I went to the front room and turned on the television and began scrolling through newscast after newscast. Lena was right, the national news channels were spinning stories of small outbreaks in only New York, Atlanta, and Miami. There was nothing about New Orleans and they were all saying that the infections were quarantined at the hospitals. It was contained and the patients were in recovery.
Bullshit
.

There was nothing on the national news about a Los Angeles, or Las Vegas outbreak. Nothing about crazy roommates in New Orleans that were trying to eat people. Nothing about the infection causing victims to attack anything that moved. They spun it like it was an unknown transmission and the infected were quietly riding out the virus in a hospital bed.

The local news was no better, just more of the same, just like that radio broadcast from earlier.

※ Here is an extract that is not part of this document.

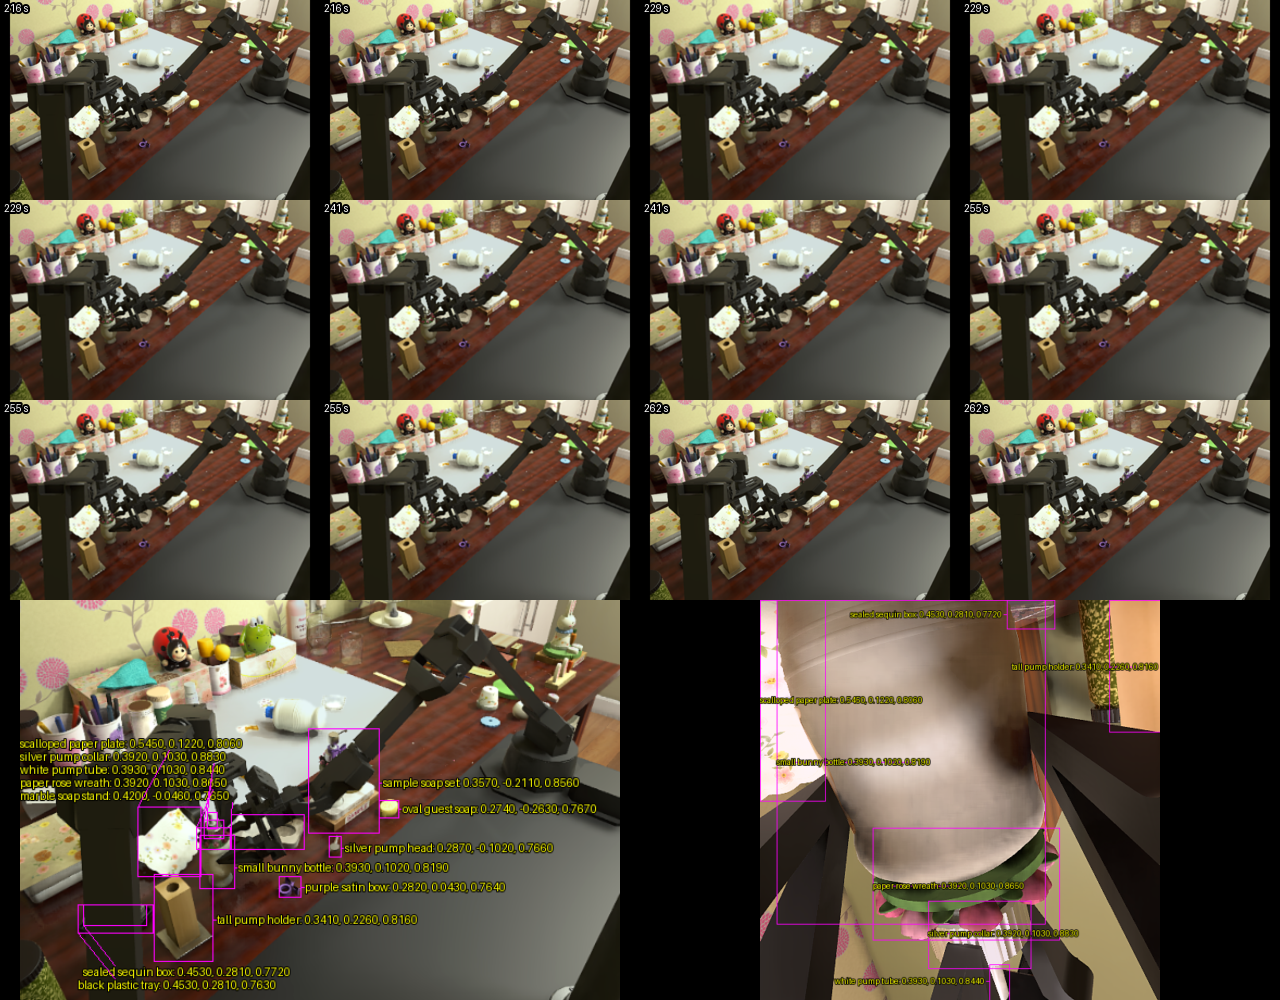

They were reporting on a possible infection in the area, and that the emergency broadcasts went a bit overboard. The mayor was quoted as saying, "we just wanted to be cautious" and that there would be a press conference tomorrow morning. There was nothing to worry about.
More bullshit.

Obviously, mainstream media wasn't going to cut it. I wasn't a tech guru like Flip, but I could make my way around a website. I started trolling the conservative, right-wing sites first. They were always happy to post a conspiracy theory and while I never agreed with their conclusion, their sources and facts usually had some truth to them, if you could wade through the crazy. I had a knack for spotting the truth.

There was nothing on the conservative blogs. Posts were dated from three days ago, which struck me as odd–and like Martinez had mentioned earlier, the big ones that had reputable names were giving up 503 errors, meaning their servers were down.

I got on Twitter and sought out a few of the hacktivists accounts that weren't any better than the right-wingers, as far as conclusions, and their sources were sometimes skewed...but they had good information on occasion. The major account hadn't tweeted in twenty-four hours.
Something very wrong there
. Their last tweet teased "infected footage" to come.

I started searching Twitter for "infected" and "virus" and that got much better results. A lot of the Twitter accounts looked brand new, all sporting the Twitter egg, usually untrustworthy, but if what I suspected was true–Twitter accounts were being shut down faster than they could be created, which was why the new “egg head” accounts.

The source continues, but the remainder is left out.